Before 1999 only few people had worked under General Olusegun Obasanjo who later worked under President Obasanjo in the VILLA in Abuja. They are Major General Abdullahi Muhammed, the military Governor of Benue/Plateau state in 1975, who became Chief of Staff to President Obasanjo, Chief Phillip Asiodu, who served as Permanent Secretary under General Obasanjo and later became Chief Economic Adviser to President Obasanjo, Mr. Bodunde Adeyanju from Ado-Ekiti who worked in the African Leadership Forum since 1994 and later became Personal assistant (domestic) to President Obasanjo, Taiwo Ojo, who first joined the African leadership Forum right from high school in 1991 until he had his master’s degree in 1997 and later became a trusted Private Secretary under President Obasanjo and Dr. Ezekwesili. Ambassador A.O. Esan, Gbolade Osinowo and Chief (Mrs) J.O. Ayo should be mentioned also.

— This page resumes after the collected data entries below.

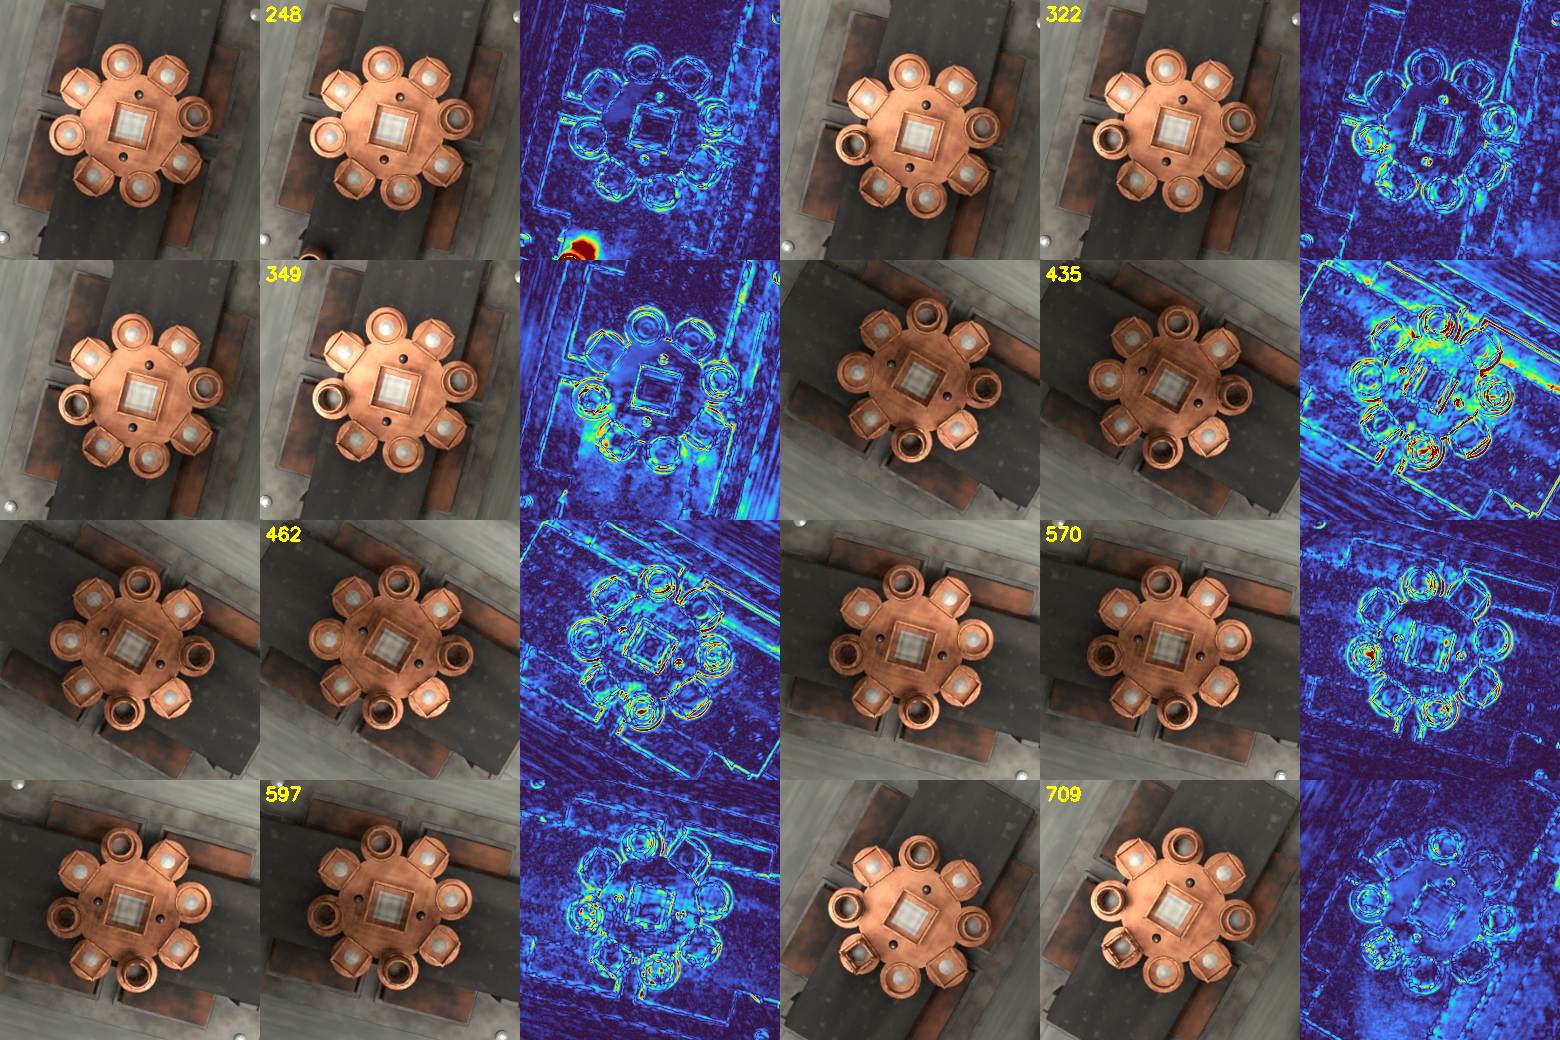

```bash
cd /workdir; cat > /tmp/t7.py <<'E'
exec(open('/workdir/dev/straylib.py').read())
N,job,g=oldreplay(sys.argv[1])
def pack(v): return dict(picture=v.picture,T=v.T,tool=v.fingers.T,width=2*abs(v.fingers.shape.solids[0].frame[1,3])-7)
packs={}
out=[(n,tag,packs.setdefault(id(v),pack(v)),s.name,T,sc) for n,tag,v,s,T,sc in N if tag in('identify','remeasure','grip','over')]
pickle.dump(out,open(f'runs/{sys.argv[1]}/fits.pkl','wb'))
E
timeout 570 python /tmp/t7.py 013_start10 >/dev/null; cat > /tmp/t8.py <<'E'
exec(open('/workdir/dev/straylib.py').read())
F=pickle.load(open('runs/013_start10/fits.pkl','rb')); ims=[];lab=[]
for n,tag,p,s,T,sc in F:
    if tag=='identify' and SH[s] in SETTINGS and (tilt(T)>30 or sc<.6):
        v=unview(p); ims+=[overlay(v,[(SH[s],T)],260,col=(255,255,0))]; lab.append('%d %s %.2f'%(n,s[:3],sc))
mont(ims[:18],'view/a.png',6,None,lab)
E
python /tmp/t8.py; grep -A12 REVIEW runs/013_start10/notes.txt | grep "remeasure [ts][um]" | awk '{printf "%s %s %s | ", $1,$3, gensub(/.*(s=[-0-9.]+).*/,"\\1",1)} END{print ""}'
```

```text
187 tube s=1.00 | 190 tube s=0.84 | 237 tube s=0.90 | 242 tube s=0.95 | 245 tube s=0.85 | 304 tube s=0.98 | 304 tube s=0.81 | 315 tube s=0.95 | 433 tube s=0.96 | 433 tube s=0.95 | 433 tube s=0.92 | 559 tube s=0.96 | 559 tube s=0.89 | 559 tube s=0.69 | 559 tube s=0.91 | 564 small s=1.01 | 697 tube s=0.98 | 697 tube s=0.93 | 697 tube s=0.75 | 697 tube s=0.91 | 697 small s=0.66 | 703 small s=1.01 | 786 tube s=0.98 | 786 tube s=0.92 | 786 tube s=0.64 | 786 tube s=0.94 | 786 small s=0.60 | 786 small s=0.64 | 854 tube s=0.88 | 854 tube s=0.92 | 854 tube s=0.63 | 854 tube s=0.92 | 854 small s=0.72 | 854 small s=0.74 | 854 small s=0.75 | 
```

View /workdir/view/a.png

Two other people who were prominent in the African Leadership Forum in Ota between 1993 and 1998 but who did not serve under President Obasanjo were Prince Adebiyi Adegboye Adesida (1950-2013), who later became the Deji of Akure and Ambassador Segun Apata from Oka in Akoko South Local Government in Ondo State, who is at present the Chairman of the Nigerian Bottling Company Limited. Ambassador Apata was to be the Chief of Staff to President Obasanjo in 1999 but at that time he was engaged in Nigeria’s Diplomatic Service as Nigeria’s Ambassador and deputy representative in the United Nations in New York.
When Dr. Ezekwesili came to government at 36 then, she had the backing and confidence of President Obasanjo and with that confidence and influence, she was able to put through most of her programmes. She was not just a special assistant to the President but a powerful special assistant who had the eyes and ears of the President. She was bold and assertive. No doubt the due process mechanism was her first project. She implemented the project along with Mr. Steve Osagiede Oronsaye (68) from Edo state. Etubon Anthony Ani (82) as Minister of Finance in 1995 brought Mr. Orosanye from Peat Marwick Cassleton Elliot, an accounting firm, to government as director special duties. He graduated as special assistant under President Obasanjo in 1999 to Principal Secretary and later became Permanent Secretary. The late President Umaru Yar’adua appointed him Head of Service of the Federation in 2009.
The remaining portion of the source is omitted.